D5300 is APS-C. I know because I have its descendent, the D5600. I wish it were full frame, especially this time of year. I should probably sell it since I never use it now that I have a good phone camera, but I would eventually miss my 70-300.
Huh. When I compare RAW output from my D5300 (using the default 18-55 mm lens) and a Pixel 6, the difference is staggering. Granted, the JPG output from the Pixel is usually on par with the JPG from the DSLR, high dynamic range is something where the Pixel is even a bit better most of the time.
But once you take RAW photos and hit the Auto button in Lightroom, the Pixel doesn't hold a chance against the D5300.
It doesn't even have to be a prosumer, average kids in my city know raw and post process.
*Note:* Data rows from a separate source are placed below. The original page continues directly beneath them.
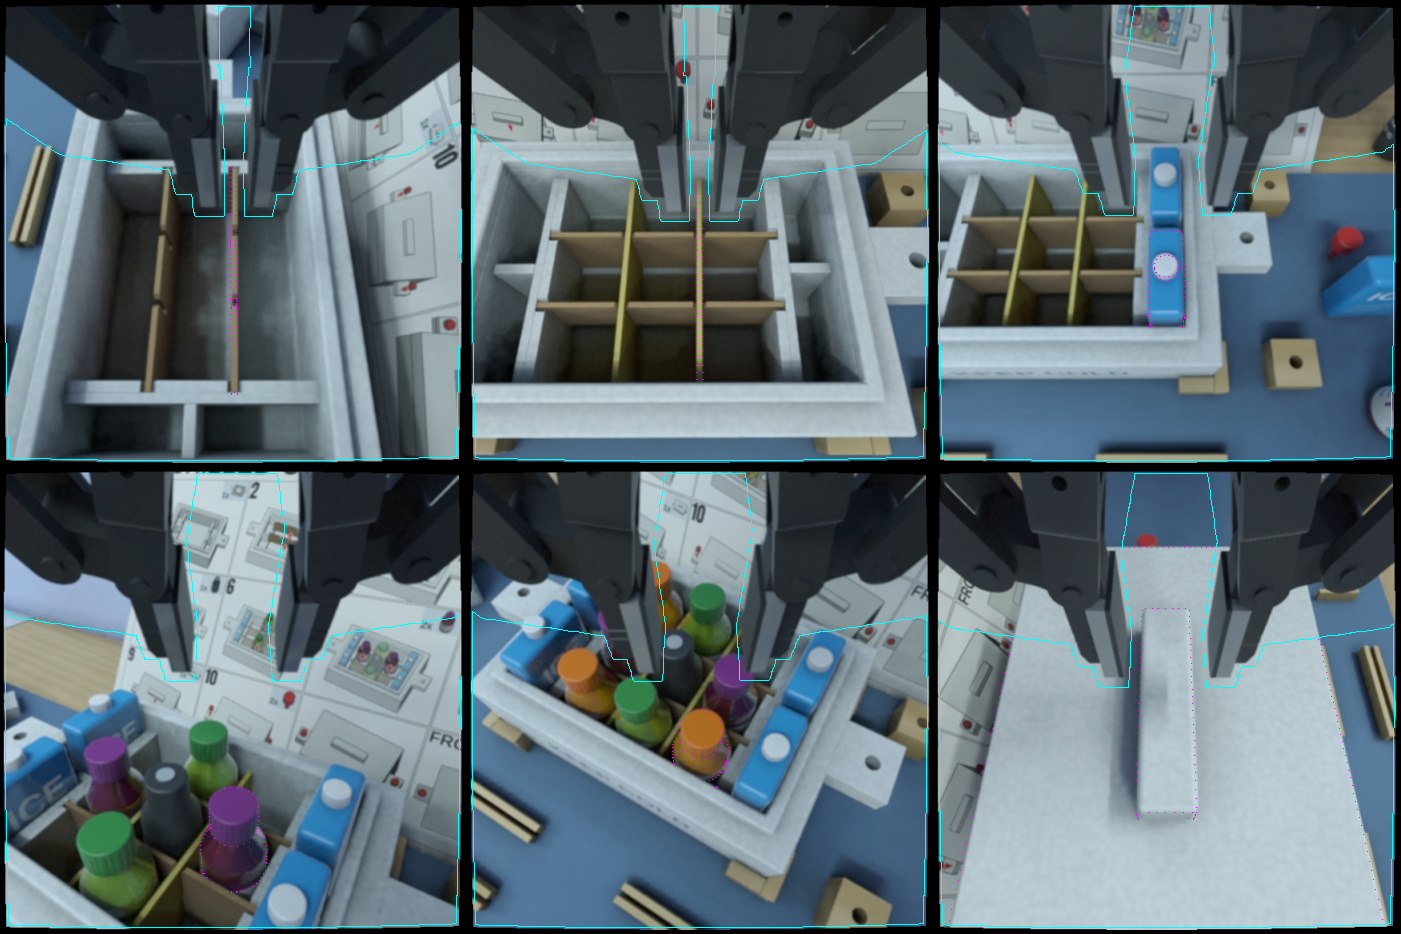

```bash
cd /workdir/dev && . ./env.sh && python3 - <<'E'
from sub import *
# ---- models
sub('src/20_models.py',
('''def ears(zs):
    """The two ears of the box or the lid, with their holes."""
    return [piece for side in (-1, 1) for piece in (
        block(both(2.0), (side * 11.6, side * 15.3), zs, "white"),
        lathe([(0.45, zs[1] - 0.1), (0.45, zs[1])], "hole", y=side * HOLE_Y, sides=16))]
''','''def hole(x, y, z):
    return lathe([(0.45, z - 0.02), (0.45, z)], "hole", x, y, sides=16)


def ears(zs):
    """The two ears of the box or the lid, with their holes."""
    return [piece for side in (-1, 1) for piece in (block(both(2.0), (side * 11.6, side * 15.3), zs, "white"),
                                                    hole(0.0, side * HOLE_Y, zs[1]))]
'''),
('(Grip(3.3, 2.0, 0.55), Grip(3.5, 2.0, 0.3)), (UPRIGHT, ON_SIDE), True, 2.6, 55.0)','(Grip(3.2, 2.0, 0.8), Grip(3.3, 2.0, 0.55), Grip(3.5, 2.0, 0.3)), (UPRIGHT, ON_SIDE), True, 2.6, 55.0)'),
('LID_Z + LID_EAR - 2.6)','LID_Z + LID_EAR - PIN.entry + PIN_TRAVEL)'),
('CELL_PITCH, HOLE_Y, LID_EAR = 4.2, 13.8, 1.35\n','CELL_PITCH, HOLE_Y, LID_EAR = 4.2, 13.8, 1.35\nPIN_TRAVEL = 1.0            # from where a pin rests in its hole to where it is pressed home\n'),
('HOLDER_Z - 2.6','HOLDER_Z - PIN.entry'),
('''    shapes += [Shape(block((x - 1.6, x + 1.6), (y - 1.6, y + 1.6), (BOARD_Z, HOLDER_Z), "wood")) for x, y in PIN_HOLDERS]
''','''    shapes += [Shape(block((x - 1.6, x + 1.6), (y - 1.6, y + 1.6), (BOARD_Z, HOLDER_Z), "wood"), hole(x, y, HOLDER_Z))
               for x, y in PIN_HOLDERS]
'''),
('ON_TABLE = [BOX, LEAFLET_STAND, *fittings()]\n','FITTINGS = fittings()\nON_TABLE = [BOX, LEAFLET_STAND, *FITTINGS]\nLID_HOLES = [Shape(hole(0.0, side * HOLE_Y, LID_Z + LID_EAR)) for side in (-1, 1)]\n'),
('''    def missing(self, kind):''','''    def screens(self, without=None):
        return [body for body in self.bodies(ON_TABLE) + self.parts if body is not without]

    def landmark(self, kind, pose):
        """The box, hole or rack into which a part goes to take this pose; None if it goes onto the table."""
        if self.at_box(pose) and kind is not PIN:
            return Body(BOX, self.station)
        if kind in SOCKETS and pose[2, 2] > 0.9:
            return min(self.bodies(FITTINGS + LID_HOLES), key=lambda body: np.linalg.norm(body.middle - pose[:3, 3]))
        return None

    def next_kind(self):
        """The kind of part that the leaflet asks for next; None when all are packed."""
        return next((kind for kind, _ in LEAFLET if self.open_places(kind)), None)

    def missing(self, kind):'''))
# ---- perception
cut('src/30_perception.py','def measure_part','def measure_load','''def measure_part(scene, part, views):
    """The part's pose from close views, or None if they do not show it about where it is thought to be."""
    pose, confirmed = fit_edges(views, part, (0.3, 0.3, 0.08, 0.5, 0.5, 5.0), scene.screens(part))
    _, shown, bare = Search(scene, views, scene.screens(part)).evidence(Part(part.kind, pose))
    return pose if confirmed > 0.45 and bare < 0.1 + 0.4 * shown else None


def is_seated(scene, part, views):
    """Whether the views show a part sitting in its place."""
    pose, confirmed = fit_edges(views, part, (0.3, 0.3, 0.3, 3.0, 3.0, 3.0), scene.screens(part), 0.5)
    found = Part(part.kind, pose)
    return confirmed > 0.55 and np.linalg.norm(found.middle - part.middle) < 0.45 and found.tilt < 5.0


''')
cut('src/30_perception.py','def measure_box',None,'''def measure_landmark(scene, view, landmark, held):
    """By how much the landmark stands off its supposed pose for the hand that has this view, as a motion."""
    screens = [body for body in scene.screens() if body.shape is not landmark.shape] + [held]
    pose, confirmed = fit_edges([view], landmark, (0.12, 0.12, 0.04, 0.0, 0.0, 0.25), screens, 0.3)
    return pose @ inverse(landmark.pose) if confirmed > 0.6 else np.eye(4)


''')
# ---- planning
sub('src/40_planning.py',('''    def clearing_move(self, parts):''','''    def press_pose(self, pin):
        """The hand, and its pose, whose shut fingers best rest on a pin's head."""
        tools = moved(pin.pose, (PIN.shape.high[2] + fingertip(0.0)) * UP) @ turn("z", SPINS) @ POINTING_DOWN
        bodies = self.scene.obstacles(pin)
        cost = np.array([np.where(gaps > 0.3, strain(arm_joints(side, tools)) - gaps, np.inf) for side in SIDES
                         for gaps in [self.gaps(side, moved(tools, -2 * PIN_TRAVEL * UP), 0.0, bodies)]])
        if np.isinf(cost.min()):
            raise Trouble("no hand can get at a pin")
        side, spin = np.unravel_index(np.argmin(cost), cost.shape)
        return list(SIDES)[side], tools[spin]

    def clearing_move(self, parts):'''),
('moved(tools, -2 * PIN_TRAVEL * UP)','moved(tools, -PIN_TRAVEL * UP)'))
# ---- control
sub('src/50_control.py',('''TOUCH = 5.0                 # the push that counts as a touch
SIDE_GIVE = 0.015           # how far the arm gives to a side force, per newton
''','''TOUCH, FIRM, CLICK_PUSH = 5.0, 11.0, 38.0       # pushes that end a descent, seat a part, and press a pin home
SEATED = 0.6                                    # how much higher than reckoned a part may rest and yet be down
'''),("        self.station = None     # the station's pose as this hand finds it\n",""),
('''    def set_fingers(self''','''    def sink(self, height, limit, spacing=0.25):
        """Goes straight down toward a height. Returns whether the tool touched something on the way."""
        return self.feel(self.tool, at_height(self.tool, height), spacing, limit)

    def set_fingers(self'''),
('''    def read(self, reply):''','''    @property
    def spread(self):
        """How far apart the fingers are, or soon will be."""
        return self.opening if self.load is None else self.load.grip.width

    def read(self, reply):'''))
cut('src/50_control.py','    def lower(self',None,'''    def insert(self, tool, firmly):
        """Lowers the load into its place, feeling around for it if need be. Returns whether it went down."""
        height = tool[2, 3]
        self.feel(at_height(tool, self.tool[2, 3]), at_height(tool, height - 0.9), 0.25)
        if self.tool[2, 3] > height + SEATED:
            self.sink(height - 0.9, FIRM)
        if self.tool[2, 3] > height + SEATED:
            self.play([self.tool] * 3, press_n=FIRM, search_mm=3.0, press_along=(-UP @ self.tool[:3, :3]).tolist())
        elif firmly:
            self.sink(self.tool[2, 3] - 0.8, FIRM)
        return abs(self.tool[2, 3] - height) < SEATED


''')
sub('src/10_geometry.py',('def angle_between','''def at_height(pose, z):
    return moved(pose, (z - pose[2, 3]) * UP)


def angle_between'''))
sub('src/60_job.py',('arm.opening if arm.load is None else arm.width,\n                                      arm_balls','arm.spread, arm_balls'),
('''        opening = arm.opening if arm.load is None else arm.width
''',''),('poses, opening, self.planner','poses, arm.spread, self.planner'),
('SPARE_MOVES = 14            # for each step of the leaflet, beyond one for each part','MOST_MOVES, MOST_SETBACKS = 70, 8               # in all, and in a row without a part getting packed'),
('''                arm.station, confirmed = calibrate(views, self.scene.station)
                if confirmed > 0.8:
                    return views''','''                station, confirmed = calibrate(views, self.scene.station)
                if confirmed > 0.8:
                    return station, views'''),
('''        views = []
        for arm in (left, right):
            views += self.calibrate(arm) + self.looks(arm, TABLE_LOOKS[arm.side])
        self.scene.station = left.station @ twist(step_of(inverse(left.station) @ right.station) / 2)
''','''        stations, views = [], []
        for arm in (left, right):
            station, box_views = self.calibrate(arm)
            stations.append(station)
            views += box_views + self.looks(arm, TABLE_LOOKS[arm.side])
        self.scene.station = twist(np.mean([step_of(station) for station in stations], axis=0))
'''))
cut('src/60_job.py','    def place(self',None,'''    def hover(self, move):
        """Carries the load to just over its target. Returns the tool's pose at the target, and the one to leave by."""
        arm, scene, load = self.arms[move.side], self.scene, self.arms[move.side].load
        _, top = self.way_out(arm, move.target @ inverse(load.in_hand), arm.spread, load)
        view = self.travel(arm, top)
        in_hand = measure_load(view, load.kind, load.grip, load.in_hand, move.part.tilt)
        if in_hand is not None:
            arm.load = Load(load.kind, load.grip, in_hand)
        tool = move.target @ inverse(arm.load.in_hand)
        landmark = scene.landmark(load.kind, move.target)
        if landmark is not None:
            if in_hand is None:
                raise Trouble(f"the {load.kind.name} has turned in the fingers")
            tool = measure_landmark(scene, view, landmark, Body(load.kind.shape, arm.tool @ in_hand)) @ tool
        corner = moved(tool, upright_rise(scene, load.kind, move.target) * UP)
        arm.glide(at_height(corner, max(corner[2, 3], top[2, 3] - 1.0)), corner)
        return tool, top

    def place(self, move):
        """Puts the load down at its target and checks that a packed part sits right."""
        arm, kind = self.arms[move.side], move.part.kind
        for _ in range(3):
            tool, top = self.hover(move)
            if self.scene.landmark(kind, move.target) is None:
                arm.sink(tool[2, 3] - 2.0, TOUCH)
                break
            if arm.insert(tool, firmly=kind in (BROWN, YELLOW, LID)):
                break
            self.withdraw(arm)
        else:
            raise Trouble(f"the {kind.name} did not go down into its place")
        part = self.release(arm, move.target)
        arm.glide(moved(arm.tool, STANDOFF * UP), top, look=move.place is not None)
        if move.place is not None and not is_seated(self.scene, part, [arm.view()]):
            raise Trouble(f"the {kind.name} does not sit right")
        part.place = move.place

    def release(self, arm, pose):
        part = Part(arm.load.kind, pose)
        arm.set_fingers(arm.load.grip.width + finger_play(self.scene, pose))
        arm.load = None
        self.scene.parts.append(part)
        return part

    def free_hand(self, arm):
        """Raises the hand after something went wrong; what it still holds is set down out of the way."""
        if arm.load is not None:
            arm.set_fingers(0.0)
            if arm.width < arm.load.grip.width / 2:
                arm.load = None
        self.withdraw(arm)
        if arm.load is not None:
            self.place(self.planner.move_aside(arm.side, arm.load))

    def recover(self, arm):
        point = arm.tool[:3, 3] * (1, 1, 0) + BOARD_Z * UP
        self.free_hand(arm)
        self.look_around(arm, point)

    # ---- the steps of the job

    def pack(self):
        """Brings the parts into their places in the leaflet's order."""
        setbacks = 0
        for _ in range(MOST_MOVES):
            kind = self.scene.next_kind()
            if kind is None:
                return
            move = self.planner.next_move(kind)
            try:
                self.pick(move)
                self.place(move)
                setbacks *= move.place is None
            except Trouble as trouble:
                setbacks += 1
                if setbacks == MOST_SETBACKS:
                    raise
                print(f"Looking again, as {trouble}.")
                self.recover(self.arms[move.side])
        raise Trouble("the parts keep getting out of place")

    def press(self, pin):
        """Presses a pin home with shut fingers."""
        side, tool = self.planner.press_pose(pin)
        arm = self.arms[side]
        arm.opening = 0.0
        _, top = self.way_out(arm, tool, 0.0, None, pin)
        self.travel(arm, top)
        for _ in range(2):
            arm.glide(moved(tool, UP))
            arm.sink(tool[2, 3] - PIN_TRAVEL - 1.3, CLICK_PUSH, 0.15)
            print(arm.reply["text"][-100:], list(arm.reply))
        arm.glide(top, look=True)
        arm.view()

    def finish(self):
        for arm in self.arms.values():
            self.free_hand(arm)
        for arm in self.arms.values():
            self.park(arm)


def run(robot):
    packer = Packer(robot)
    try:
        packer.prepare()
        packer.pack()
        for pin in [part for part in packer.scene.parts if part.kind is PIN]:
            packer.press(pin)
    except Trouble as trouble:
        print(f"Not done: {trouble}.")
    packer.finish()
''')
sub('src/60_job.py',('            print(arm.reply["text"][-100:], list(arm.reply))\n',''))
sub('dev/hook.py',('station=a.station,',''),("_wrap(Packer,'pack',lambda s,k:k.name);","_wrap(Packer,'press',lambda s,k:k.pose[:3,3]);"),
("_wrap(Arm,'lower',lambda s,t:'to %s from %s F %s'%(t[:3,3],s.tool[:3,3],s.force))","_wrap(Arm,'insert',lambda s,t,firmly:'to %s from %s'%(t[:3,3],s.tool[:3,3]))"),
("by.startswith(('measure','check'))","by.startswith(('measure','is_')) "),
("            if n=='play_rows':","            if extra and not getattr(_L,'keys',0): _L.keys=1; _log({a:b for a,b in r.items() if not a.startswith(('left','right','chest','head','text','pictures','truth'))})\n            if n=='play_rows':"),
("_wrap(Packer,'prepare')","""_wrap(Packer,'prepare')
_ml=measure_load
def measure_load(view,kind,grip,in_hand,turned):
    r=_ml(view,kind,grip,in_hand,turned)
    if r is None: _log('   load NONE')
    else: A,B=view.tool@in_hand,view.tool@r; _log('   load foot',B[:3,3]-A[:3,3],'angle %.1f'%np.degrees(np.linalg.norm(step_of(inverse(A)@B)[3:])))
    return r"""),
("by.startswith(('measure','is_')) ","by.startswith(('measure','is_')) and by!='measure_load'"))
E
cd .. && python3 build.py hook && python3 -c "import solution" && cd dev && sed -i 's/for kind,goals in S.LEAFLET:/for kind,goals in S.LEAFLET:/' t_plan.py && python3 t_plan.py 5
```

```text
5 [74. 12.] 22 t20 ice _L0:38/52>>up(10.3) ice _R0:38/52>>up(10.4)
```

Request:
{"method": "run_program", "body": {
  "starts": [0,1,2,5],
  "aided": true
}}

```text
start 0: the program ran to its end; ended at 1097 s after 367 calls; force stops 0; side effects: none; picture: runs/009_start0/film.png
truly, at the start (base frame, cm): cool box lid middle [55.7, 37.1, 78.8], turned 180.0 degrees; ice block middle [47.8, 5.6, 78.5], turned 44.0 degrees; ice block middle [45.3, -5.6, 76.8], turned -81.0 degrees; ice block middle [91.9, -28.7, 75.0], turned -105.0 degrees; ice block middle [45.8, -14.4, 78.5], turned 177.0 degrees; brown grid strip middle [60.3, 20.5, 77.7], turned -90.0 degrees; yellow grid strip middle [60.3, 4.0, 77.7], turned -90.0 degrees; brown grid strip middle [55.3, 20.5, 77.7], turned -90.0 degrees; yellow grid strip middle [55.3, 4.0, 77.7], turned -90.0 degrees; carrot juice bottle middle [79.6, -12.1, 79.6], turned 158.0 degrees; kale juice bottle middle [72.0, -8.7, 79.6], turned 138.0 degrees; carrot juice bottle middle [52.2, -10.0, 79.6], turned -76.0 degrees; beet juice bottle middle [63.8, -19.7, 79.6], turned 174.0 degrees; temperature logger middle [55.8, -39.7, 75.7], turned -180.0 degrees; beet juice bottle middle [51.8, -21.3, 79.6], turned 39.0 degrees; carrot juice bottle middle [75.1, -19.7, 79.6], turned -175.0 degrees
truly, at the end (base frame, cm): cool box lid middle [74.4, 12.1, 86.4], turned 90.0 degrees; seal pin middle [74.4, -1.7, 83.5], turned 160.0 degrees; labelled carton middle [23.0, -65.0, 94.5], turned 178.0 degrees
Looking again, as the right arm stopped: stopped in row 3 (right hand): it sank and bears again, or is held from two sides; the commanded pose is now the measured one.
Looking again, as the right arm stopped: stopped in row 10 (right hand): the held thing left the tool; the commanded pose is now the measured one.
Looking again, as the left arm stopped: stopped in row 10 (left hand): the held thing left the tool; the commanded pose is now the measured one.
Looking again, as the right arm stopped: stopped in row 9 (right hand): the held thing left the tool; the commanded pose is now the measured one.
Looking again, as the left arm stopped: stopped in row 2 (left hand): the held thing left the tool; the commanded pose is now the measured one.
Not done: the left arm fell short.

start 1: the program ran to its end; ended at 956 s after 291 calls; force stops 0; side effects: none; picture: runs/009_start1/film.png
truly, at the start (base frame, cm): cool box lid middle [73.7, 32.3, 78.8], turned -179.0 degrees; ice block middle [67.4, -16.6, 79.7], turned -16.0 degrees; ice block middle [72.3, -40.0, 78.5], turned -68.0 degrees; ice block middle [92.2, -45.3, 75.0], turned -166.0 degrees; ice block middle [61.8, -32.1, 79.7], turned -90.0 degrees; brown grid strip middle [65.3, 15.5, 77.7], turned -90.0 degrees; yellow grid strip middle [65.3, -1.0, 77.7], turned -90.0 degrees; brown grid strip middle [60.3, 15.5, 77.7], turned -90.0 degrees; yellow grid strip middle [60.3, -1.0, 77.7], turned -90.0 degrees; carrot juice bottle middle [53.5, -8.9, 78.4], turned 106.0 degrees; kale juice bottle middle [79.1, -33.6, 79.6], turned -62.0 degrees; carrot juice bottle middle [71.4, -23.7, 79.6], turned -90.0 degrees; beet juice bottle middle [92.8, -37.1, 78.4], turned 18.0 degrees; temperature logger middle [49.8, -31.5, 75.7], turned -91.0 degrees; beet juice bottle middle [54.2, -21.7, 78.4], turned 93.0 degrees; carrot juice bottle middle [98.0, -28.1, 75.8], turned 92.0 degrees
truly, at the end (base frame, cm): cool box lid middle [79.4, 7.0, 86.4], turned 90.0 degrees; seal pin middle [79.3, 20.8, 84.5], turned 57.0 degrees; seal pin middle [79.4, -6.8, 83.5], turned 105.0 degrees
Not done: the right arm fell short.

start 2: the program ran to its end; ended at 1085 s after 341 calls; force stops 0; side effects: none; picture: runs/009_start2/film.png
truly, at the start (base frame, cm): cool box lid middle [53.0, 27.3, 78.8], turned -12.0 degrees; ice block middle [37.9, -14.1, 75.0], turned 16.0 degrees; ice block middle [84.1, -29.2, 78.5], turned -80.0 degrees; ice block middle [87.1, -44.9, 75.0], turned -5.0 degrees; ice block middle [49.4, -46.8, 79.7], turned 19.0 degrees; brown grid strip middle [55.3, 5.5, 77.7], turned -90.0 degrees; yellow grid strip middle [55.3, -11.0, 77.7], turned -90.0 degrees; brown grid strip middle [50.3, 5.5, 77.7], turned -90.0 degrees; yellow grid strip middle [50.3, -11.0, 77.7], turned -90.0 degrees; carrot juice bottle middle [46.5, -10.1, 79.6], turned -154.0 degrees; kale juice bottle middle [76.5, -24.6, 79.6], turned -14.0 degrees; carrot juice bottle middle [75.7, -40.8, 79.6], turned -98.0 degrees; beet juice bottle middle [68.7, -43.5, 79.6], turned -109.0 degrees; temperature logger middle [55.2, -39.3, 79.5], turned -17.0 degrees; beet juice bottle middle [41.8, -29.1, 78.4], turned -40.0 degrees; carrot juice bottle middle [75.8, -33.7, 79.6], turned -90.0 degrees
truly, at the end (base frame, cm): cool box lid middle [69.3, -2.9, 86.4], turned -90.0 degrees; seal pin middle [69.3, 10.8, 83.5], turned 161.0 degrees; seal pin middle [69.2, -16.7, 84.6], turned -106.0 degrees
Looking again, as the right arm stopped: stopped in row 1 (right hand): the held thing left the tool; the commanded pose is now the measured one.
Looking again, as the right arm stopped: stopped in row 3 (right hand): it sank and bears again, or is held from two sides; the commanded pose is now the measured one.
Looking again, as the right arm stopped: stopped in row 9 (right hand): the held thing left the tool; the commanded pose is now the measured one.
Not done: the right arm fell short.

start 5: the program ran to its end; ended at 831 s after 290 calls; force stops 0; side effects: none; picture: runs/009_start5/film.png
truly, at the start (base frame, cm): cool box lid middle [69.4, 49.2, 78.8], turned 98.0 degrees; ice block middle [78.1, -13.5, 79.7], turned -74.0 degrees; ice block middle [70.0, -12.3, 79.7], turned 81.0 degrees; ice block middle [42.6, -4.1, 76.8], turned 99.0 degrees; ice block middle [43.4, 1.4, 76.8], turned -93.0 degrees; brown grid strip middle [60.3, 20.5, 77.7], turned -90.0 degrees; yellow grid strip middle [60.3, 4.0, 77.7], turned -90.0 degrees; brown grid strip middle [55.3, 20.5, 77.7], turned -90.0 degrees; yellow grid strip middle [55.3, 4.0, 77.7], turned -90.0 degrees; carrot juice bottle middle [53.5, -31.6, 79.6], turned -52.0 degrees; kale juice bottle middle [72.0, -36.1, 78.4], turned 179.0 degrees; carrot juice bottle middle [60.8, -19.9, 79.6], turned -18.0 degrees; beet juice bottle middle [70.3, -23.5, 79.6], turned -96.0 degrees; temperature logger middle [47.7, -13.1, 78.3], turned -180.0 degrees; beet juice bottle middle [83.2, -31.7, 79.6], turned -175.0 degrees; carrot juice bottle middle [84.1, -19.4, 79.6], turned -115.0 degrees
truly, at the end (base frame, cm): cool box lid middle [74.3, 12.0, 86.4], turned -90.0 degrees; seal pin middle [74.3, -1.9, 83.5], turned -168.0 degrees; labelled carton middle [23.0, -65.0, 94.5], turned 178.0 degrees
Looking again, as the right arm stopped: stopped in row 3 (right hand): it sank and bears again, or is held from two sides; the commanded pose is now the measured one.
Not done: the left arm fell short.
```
Kids are very familiar with editing, in fact, gen z is also blowing gen y out of water when it comes to editing video.
Even if you have been a professional photographer for a significant length of time, you shouldn't use it to try to appeal to authority. However, a cursory glance at your profile tells me you aren't even 30, come on mate. Unless you were a professional photographer before your 10th birthday I really don't think your experience is better than any other enthusiast.
Did you do a real image diff on the same setup? I doubt it. Phone cameras have come a long, long way but a lot of the advances are through "smoothing" things out through software.
I've done 6 years of professional photography to pay for college. Portrait shoots, weddings, even produced videos, ads, festivals, wildlife documentaries. I worked on Nikon D4S fullframes. How is my age relevant ?
My point is, professionals squeeze extra juice of the hardware, but the average consumer does not.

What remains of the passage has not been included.